An extended object is said to be derived from or based on the object from which it was extended. This derivation gives rise to an isa relationship between the extended object and its base object (or objects). The isa command and ISA wildcard path option allow testing and selection of elements based on generic object names. For example, if there were a number of specialized channels derived from the hh_channel object, the wildcard path
/##[ISA=hh_channel]would select all elements of all the specialized objects while
/##[OBJECT=hh_channel]would select only those element created directly from hh_channel.

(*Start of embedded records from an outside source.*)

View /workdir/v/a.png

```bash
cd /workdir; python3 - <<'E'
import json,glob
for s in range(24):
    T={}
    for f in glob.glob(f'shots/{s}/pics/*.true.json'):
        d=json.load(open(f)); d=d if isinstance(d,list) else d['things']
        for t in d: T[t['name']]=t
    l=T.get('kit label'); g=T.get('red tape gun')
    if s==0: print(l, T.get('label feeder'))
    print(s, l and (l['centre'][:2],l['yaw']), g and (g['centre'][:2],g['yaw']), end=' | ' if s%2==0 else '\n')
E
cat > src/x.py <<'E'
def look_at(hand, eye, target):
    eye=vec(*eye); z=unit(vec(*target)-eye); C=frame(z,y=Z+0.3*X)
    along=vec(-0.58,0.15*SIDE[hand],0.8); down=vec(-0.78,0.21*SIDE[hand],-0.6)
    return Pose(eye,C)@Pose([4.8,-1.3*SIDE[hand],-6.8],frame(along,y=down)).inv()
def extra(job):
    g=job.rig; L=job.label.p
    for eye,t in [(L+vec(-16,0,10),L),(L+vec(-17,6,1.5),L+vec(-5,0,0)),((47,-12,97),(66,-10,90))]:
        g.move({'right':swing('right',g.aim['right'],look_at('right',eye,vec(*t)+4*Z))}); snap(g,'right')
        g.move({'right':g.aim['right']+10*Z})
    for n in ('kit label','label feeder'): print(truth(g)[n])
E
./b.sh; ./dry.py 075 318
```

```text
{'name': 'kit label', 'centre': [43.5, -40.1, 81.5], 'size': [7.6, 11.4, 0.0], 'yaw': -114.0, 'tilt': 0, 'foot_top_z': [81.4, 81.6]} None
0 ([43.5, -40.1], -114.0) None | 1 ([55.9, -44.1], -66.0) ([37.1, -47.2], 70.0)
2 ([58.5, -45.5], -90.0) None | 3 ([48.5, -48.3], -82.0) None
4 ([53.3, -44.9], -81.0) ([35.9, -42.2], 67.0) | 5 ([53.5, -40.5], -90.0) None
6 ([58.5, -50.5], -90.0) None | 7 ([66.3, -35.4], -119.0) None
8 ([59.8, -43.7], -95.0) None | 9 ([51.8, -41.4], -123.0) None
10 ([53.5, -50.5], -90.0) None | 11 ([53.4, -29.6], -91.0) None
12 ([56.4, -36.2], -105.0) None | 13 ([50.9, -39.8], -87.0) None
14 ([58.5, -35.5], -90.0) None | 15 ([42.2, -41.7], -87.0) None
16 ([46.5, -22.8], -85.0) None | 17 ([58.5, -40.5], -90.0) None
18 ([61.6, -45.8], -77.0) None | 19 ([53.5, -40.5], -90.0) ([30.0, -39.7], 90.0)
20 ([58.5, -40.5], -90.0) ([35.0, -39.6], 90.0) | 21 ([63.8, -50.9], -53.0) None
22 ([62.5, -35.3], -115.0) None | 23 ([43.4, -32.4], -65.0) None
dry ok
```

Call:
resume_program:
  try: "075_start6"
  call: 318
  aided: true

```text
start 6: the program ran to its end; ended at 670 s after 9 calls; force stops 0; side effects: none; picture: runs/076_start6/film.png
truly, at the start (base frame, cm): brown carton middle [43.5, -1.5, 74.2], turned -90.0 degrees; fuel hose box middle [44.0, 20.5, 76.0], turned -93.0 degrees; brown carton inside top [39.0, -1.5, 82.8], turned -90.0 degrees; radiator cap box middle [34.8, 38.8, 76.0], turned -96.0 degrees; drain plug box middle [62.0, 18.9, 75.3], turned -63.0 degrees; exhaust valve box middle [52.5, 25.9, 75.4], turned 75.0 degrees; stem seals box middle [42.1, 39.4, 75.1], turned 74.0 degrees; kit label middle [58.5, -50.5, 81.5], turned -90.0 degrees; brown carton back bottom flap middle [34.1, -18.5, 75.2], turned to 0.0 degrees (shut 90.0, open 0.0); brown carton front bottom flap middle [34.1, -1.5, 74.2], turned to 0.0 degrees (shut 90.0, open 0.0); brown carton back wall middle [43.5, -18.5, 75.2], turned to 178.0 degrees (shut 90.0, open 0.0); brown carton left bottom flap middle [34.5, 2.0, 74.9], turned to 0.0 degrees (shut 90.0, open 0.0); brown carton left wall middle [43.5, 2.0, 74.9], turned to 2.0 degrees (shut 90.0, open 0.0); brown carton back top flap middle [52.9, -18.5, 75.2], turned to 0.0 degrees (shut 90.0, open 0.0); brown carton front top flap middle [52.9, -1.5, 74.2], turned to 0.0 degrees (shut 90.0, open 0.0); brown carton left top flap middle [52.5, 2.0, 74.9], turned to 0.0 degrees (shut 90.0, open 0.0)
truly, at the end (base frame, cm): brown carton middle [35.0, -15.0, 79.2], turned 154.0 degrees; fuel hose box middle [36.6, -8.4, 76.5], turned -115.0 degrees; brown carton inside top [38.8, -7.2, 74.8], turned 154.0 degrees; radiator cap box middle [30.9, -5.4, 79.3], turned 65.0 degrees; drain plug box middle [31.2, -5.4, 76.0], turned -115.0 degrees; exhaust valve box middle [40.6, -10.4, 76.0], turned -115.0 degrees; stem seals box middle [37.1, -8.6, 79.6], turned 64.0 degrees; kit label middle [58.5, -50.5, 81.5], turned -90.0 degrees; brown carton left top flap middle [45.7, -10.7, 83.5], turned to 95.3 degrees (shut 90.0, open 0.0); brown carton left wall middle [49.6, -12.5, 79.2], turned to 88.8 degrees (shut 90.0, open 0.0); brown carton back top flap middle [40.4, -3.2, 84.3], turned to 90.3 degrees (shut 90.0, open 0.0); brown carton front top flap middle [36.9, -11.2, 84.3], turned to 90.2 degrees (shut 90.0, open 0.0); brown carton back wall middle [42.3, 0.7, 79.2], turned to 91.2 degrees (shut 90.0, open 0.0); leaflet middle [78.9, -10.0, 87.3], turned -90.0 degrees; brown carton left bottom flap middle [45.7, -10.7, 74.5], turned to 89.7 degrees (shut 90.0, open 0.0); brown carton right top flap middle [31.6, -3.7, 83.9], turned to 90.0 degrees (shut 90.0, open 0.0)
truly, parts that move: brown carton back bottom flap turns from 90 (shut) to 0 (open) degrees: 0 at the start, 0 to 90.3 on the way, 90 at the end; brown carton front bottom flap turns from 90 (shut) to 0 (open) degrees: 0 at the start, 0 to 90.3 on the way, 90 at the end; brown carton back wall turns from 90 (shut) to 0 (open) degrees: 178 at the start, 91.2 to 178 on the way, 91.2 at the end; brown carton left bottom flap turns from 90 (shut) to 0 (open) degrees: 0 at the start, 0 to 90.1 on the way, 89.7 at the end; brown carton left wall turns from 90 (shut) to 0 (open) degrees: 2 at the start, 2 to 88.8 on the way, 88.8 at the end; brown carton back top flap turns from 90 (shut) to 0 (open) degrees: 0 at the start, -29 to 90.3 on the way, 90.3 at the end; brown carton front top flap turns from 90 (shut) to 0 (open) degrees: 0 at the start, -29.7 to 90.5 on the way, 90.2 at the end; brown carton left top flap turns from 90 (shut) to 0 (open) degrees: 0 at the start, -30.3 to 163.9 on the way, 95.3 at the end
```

If the class of the extended object needs to belong to an additional class besides that of the base object, another one may be added with the addclass command. This will be necessary when the simulation schedule for the new extended object needs to be different from that of the base object, as when the base object is a neutral object. (See Simulation Schedules.)
New fields are added to an element using the
addfield
command. A new field may be used in every respect just as any field
built in to the element. The -indirect
option of addfield
adds fields which refer to other fields of the element (field aliases)
or to fields of other elements in the element hierarchy (useful for
making fields of elements within a composition available). Fields
added with addfield may later be removed with the deletefield command.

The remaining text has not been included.